I titolari dei locali dell'associazione Pescara Vivano ribaltano l'appello rivolto loro dalle istituzioni perché "isolino" chi pensa a fare soldi più che a rispettare le regole: "Siamo da sempre sostenitori del divertimento di qualità"

“Gli esercenti storici del distretto di piazza Muzii, riuniti nell’ associazione Pescara Viva, sono da sempre sostenitori di un modello di divertimento sano e di qualità, ed il successo delle attività dimostra come la corsa al ribasso dei prezzi non sia necessariamente sinonimo di successo. Ecco perché chiediamo alle autorità competenti di vigilare affinché fra le nuove aperture non si inseriscano attività pronte invece a vendere 'cicchetti' a pochi centesimi, pratica commerciale che condanniamo e da cui prendiamo fortemente le distanze perché seccamente in contrasto con la nostra filosofia imprenditoriale e di sano divertimento di qualità. Vogliamo continuare a tenere alta la qualità della clientela e dell’offerta commerciale, e chiediamo alle autorità di fare pienamente la loro parte per evitare la diffusione di politiche commerciali che vogliamo scoraggiare”.

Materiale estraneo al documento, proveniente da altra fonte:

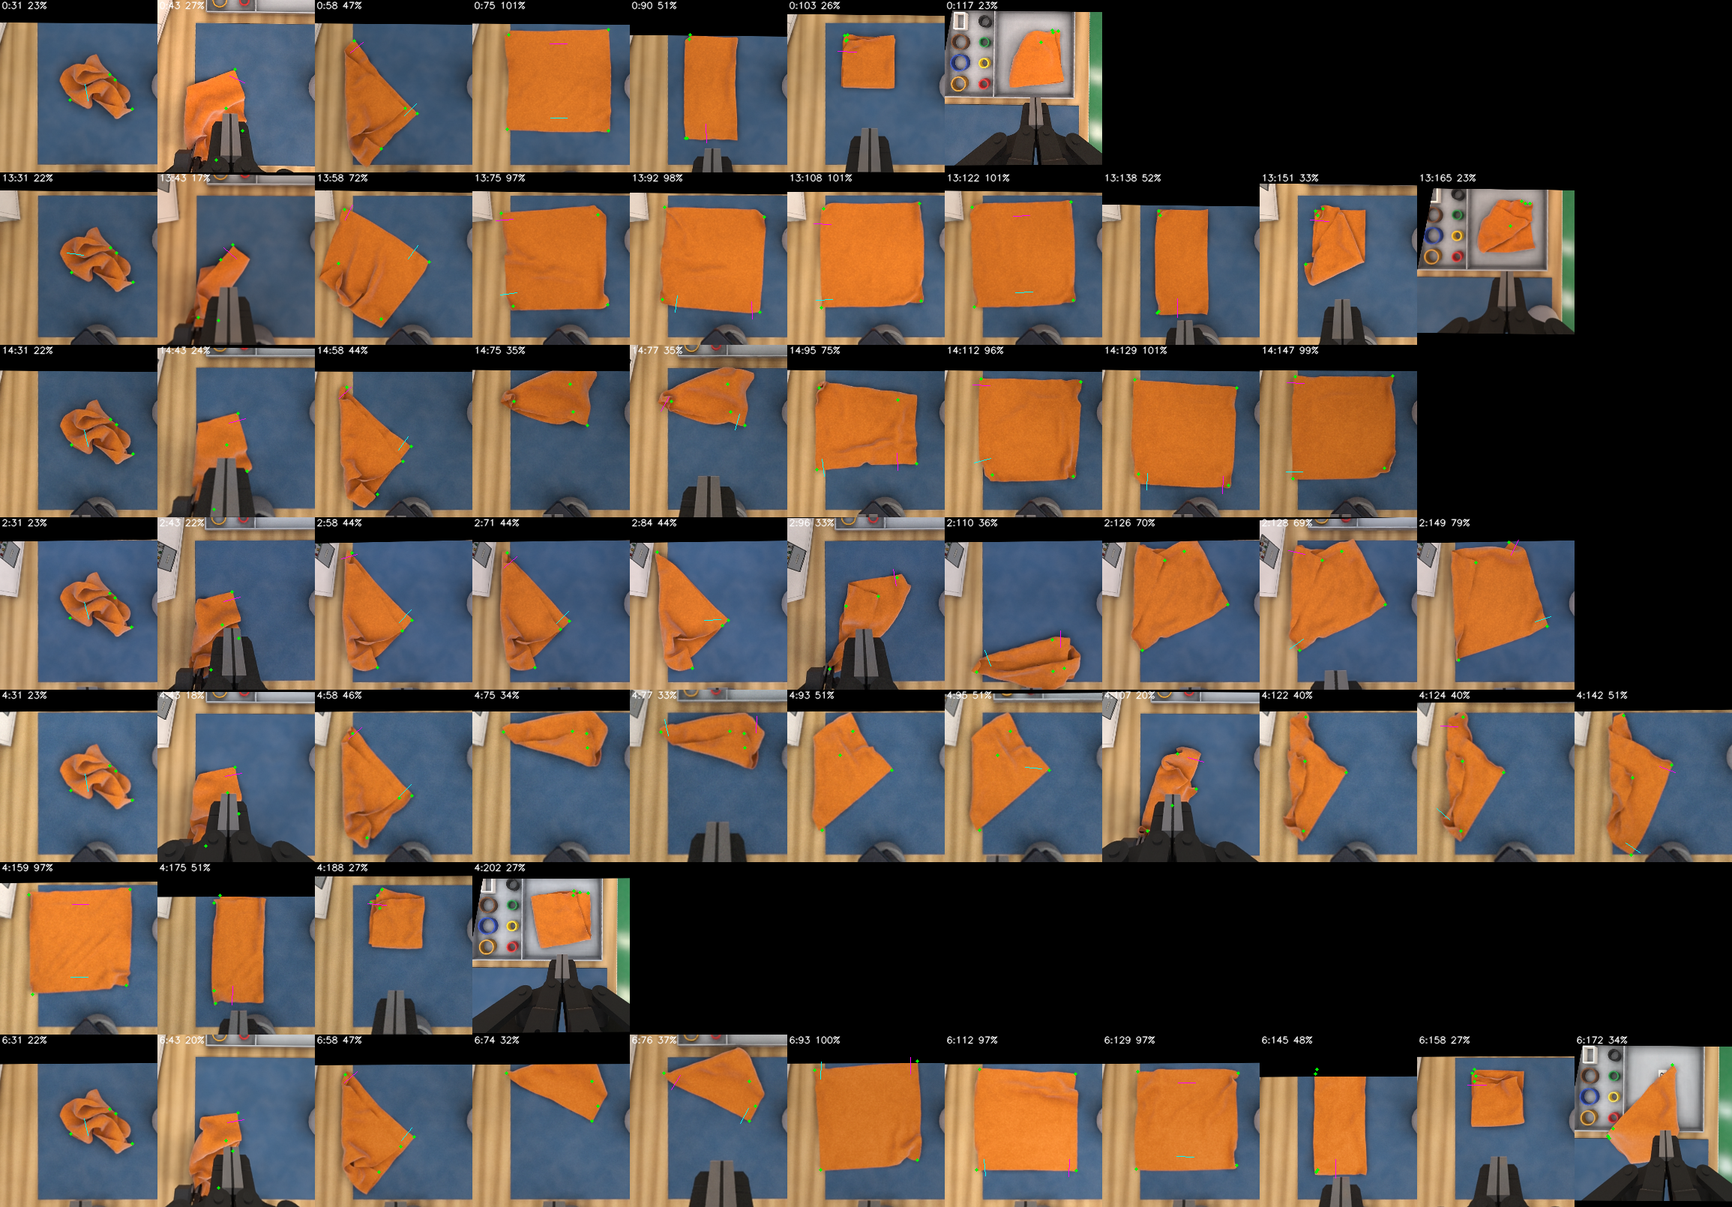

Con queste parole gli esercenti intervengono a seguito dei disordini registrati nella notte di Pasqua in centro città, dove si concentra il cuore della movida. Se le istituzioni si sono appellate a loro per chiedere di isolare chi, invece che pensare al rispetto dei diritti di tutti si preoccupa del facile guadagno, gli esercenti l'appello lo rivolgono a loro chiedendo che sia chi governa la città a vigilare per evitare che persone che hanno come priorità quella del cicchetto a pochi centesimi, non ottenga i permessi per poter lavorare.